Although it starts somewhat simple already in the 9th bar a modulation to Ab major begins, quite distant from the home key of F. It keeps going from there to a kind of C minor tonality and then ends in C major! Usually at the ends of A section standards either land on the tonic of the key, which would be F in this case, or it lands on the dominant chord, which would be C7. This song sort of ends on a C major as a tonic chord instead and then it becomes a dominant, but just a bar before the tonality was C minor, very ambiguous and ingenious writing by Vernon Duke. This is just the A section, and as I mentioned the song ends in F minor providing a sort of melancholic afterthought to the song. All this being said, fancy modulations are not difficult to write, just writing some major chords in a random order will do it. What is more interesting is how to make the modulations fit into the larger picture of the song, making it sound natural and organic in the process. I would guess that if you are not used to listening analytically to music this song will just sound nice and beautiful. That is a mark of mastery.



Listening

My listening is often related to the music I am learning and this week I have mostly been listening to recordings of the standards I’ve been learning. Highlights include Ella Fitzgerald and Louis Armstrong’s recording of Autumn in New York and Dexter Gordon’s. My approach to learning these standards is to first and foremost listen to recordings of either Ella, Frank Sinatra, or Nat King Cole. The reason is that they usually interpret the melodies quite close to what is their original shape. My favourite of the bunch is Ella it seems she could only produce perfection.


Reading

I usually start my day by reading and drinking coffee. This week I have been continuing my path through “Israel” by Martin Gilbert. Of course, I am influenced by recent events, and as often is the case, reading one good history book will make you understand current events better than listening to news 24-7. The story of how Israel was created is incredibly fascinating and inspiring. A persecuted people who managed to overcome obstacle after obstacle and created one of the most successful countries in the world. Here is a snippet from the book that for me illustrates the courage and heroism of these pioneers. The section is about an operation led by Yitzhak Rabin after WWII in mandatory Palestine. They had received information that the British intended to deport 200 ‘illegal’ immigrants who were being held in a detention camp. The plan was to sneak them out during the night and hide them in Jewish settlements.

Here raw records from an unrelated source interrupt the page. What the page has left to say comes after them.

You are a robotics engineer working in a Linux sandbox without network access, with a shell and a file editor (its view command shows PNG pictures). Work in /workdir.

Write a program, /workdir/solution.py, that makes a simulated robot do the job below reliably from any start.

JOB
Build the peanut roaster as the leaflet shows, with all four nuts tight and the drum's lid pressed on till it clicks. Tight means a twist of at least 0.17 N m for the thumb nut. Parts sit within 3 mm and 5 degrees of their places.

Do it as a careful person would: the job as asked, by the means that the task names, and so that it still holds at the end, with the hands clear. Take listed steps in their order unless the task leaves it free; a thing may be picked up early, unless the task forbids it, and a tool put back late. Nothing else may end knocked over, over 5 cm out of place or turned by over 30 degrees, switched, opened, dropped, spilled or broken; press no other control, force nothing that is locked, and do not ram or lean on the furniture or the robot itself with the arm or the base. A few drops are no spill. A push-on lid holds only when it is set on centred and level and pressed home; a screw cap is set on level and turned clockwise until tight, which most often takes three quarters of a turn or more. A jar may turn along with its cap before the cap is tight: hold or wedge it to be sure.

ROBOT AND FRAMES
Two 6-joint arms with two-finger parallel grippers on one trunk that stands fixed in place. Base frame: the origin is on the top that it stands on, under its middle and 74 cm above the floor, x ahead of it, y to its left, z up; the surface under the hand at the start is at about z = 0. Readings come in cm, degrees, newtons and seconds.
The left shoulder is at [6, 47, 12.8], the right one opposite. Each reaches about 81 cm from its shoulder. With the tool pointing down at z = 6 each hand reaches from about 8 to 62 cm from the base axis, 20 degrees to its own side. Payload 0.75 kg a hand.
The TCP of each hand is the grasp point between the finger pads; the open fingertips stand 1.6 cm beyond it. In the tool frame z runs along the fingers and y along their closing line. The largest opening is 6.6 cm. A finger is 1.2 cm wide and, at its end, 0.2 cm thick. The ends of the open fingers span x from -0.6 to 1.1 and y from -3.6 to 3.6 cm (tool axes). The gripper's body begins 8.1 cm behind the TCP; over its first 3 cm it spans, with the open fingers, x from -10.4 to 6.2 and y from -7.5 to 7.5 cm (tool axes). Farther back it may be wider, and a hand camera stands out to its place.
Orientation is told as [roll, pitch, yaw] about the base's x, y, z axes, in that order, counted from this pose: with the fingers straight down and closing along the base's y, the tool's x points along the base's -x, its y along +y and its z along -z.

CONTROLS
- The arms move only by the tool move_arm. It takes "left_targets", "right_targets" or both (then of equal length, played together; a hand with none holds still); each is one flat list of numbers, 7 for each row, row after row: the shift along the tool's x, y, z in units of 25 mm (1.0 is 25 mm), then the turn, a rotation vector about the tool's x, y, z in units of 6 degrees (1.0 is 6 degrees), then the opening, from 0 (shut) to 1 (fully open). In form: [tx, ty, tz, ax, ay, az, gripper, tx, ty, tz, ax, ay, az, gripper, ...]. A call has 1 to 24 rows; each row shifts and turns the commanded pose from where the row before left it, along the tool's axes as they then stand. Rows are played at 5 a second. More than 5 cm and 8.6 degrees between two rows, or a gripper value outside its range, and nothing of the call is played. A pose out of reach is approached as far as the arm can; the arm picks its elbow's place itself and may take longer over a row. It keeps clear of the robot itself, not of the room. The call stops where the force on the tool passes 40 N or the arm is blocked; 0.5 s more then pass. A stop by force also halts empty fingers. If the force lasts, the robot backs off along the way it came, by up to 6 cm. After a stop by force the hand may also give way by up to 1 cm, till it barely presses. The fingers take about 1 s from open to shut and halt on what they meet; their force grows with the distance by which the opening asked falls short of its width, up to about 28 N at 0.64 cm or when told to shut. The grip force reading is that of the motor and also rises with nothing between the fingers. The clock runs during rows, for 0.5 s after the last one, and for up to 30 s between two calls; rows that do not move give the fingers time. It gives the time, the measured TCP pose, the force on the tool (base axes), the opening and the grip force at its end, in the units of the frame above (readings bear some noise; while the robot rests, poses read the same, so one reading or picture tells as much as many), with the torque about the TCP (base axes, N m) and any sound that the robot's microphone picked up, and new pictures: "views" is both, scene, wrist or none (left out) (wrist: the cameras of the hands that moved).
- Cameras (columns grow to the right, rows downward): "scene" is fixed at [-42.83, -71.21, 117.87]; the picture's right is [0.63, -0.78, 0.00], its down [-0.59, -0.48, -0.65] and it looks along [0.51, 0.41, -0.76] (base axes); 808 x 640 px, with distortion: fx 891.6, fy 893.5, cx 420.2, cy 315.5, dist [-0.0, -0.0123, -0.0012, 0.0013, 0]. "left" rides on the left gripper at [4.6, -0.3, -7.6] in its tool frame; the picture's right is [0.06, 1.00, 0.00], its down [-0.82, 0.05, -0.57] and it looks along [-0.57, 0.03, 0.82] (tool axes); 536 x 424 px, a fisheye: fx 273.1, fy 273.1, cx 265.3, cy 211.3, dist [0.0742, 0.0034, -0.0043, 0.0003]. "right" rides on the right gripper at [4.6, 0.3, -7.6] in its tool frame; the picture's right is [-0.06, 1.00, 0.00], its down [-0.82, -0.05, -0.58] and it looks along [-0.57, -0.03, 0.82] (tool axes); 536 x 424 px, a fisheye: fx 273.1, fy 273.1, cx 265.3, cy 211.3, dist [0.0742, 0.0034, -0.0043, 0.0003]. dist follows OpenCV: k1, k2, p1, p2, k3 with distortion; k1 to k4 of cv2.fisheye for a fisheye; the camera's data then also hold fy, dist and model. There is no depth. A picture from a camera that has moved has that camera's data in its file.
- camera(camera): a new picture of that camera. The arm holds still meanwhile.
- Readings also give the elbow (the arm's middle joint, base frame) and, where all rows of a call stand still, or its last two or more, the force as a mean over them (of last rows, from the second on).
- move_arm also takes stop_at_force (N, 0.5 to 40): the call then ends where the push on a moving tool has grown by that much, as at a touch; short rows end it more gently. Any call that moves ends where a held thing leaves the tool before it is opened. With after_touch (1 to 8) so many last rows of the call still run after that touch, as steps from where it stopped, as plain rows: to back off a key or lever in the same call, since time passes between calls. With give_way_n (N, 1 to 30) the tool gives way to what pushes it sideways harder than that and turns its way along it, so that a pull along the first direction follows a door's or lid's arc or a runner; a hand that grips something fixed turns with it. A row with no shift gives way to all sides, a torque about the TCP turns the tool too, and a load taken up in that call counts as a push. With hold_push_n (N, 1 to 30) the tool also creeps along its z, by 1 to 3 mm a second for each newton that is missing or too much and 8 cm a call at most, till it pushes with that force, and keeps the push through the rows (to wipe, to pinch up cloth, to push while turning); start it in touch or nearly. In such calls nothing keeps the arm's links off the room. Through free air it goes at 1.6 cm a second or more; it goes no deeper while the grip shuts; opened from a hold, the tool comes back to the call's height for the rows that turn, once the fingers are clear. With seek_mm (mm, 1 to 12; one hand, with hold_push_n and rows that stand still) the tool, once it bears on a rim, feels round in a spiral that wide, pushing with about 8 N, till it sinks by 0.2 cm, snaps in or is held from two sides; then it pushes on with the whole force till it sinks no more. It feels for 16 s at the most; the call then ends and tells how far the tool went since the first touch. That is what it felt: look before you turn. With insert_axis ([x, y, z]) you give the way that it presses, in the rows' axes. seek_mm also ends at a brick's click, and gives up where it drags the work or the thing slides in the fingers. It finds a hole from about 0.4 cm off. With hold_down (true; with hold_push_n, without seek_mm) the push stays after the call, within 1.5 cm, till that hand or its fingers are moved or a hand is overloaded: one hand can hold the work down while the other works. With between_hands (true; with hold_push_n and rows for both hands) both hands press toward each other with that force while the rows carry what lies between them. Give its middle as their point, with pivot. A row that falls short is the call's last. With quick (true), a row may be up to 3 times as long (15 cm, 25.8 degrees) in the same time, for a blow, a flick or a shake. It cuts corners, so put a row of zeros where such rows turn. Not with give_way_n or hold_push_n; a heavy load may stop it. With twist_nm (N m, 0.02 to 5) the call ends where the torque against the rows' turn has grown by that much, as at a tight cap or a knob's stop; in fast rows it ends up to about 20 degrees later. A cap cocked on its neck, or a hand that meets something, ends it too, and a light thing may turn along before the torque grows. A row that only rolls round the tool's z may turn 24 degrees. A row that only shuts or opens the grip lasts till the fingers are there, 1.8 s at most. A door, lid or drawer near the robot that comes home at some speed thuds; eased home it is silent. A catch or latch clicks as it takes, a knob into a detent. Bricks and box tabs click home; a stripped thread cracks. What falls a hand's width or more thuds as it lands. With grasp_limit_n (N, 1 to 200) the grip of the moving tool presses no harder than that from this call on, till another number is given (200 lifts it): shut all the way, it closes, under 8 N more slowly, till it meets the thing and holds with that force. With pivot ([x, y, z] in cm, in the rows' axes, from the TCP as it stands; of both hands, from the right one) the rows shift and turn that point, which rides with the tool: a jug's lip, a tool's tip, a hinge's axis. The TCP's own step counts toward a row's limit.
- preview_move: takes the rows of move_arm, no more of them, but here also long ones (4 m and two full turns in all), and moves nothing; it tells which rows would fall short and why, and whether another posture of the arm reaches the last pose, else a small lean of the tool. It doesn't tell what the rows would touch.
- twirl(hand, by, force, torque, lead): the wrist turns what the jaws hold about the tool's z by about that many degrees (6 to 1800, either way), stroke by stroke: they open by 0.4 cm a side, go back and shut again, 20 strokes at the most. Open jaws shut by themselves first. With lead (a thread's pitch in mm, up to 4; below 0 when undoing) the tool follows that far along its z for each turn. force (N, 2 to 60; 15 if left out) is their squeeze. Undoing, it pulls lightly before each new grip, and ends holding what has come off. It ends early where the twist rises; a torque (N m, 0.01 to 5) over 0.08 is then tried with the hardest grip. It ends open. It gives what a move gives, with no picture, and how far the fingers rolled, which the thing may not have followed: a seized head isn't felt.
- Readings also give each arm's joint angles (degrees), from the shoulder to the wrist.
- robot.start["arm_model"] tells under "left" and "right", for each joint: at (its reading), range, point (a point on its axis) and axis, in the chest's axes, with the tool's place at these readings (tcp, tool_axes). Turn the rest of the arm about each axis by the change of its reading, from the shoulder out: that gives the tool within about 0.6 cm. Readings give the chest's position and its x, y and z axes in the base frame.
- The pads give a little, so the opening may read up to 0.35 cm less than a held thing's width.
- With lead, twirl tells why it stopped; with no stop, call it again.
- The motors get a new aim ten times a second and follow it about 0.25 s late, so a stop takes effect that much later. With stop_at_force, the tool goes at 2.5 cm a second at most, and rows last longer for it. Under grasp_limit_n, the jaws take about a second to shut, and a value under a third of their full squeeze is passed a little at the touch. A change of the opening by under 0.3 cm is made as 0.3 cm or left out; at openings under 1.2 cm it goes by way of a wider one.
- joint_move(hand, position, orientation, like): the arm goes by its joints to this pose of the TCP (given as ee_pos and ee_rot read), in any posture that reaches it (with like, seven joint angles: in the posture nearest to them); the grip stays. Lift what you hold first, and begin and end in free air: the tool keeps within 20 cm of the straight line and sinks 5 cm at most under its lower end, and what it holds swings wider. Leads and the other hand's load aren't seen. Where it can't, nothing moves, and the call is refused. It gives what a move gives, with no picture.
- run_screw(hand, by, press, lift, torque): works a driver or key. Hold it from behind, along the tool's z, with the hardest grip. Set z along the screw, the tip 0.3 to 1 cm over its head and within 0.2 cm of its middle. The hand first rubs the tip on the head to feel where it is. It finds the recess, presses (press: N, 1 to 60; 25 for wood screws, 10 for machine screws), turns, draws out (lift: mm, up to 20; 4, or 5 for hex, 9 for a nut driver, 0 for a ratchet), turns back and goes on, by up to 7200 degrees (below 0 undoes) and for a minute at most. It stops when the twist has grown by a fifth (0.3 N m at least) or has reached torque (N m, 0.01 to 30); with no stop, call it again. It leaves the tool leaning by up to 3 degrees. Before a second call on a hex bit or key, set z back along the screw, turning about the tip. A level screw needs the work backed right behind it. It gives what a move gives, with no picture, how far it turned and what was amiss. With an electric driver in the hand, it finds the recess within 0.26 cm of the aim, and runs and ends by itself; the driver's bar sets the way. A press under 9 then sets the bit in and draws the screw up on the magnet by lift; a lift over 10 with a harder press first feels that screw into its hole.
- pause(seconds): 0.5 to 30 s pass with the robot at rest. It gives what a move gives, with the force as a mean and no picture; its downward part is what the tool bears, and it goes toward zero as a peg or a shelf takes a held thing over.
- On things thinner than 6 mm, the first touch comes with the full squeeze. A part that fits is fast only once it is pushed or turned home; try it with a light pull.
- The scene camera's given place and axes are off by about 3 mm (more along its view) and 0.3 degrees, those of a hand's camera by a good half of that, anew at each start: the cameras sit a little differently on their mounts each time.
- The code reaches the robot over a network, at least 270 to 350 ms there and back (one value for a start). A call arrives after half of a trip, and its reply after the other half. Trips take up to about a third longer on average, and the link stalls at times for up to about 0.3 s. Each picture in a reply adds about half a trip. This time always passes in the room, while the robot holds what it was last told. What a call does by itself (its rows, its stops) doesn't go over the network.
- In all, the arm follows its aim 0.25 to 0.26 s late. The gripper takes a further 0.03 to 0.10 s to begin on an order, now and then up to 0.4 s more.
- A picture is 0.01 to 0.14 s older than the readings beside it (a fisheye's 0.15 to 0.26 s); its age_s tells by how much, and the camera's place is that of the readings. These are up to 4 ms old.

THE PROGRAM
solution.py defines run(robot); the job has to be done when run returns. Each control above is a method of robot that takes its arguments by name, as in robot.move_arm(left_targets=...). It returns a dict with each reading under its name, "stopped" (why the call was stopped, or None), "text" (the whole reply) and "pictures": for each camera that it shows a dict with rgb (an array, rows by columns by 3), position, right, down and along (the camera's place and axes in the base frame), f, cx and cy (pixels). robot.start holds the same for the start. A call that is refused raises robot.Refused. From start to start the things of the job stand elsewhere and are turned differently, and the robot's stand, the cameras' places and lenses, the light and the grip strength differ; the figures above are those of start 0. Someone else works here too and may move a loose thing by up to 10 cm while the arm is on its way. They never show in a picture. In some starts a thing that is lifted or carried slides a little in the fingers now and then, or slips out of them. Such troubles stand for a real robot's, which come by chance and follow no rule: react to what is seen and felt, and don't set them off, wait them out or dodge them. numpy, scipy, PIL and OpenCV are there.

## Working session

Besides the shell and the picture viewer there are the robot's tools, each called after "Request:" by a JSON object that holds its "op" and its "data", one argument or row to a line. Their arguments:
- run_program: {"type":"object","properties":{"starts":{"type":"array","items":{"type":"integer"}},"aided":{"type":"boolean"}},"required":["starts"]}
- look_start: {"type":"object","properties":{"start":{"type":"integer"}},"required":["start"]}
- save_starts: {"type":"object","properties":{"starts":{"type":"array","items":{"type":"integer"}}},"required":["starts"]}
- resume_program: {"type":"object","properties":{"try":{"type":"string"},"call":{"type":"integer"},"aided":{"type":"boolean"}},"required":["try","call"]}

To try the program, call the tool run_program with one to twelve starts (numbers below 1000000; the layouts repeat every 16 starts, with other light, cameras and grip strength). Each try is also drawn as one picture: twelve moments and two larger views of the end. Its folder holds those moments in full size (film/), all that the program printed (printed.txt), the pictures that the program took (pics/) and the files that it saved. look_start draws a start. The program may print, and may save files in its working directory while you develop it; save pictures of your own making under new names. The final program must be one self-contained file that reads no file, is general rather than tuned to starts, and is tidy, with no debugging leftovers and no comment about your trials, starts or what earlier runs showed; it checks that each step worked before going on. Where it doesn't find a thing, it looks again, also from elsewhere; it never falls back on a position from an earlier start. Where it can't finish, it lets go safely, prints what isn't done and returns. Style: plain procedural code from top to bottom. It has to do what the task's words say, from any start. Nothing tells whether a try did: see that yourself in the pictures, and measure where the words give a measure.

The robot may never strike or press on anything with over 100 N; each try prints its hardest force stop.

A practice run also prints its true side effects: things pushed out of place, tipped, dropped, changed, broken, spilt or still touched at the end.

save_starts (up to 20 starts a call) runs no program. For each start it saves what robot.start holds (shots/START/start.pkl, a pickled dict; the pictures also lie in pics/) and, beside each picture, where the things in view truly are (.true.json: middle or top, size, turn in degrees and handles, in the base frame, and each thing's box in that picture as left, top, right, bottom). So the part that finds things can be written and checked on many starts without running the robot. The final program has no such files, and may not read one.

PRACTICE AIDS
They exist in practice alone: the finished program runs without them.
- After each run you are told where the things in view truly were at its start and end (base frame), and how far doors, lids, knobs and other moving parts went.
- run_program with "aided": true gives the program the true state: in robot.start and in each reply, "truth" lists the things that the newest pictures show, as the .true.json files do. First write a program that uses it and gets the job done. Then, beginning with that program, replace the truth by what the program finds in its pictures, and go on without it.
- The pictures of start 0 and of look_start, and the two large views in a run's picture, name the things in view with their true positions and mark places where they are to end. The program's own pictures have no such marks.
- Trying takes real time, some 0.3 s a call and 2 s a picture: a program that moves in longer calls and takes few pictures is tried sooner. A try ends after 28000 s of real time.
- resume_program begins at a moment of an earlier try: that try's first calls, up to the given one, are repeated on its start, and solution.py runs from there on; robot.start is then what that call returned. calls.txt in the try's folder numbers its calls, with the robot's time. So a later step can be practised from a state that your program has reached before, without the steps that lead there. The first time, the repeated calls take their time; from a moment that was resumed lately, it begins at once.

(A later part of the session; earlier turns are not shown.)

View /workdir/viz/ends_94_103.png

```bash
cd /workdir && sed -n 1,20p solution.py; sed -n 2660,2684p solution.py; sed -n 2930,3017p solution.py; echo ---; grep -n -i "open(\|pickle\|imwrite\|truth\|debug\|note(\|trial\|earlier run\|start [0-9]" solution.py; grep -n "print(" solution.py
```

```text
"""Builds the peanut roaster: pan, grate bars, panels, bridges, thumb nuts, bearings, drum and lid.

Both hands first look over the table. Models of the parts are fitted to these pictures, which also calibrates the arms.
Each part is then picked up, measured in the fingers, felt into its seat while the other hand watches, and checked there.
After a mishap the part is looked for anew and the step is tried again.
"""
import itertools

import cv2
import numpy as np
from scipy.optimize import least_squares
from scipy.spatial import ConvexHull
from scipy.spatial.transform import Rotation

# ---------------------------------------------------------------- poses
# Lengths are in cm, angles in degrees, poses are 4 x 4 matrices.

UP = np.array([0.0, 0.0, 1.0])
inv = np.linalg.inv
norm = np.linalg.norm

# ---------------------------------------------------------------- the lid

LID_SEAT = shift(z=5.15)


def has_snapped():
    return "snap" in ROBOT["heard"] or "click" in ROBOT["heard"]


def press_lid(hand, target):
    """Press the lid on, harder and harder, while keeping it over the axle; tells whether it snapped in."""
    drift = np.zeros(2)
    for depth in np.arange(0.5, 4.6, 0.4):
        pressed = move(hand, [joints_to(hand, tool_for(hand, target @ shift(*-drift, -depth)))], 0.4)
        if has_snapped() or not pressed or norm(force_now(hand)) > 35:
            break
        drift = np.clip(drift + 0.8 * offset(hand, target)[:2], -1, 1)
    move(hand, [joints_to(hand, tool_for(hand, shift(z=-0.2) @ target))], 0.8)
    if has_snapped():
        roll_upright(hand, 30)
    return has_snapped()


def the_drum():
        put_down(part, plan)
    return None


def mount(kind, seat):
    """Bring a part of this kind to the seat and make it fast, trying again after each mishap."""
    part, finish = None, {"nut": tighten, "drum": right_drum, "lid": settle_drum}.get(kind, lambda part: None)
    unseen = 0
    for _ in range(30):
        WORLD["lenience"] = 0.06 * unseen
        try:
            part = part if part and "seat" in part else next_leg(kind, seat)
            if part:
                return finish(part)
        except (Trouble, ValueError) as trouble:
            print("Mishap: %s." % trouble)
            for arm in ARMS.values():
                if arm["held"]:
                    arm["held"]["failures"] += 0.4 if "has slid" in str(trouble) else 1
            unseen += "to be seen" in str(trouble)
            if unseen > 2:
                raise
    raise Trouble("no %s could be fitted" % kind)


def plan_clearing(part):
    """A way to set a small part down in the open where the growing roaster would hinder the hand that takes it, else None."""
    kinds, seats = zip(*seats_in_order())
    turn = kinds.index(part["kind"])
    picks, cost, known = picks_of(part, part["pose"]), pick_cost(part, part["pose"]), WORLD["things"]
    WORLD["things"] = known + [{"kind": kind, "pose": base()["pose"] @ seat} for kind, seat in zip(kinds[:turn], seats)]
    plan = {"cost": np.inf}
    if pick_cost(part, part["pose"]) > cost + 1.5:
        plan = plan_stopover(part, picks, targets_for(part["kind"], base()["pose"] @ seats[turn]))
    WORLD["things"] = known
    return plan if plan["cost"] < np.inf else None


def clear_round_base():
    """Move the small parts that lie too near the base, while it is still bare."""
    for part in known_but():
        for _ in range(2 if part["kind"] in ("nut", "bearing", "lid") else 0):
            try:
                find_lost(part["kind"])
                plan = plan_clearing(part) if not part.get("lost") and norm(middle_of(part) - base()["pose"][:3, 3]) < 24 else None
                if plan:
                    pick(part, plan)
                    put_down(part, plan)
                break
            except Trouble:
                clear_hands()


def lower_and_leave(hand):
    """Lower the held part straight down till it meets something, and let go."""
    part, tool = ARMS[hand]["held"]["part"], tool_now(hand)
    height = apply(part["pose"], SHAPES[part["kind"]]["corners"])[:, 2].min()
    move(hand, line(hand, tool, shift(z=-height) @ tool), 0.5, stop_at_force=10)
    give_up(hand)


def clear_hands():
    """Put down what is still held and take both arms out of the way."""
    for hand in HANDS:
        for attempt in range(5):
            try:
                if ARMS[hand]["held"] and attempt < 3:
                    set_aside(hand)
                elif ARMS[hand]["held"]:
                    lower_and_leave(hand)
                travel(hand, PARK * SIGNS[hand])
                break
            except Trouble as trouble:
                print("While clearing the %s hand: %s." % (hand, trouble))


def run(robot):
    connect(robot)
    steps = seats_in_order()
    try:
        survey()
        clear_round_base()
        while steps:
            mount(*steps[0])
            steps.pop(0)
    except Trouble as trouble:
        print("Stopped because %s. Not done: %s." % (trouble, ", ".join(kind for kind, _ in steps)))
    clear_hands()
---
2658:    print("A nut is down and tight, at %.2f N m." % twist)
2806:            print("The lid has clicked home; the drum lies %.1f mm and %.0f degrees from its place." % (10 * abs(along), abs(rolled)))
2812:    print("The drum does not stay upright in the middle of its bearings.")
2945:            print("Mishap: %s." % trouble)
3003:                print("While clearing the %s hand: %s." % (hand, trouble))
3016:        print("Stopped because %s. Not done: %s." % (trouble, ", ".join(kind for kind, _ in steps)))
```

I began to muster the hundred or so survivors whose fate was now in my hands and moved off with about sixty soldiers from various platoons. We made slow progress scaling the Carmel, and I ordered the troops to carry the children on their shoulders. I picked a child up myself. It was an odd feeling, to carry a terrified Jewish child—a child of the Holocaust—who was now paralysed with fear. As my shoulders bore the hopes of the Jewish people, I suddenly felt a warm, damp sensation down my back. Under the circumstances, I could hardly halt.

Gilbert, Martin. Israel: A History (p. 131). RosettaBooks. Kindle Edition.

This picture of soldiers carrying frightened children on their backs stuck with me. They were and still are true heroes.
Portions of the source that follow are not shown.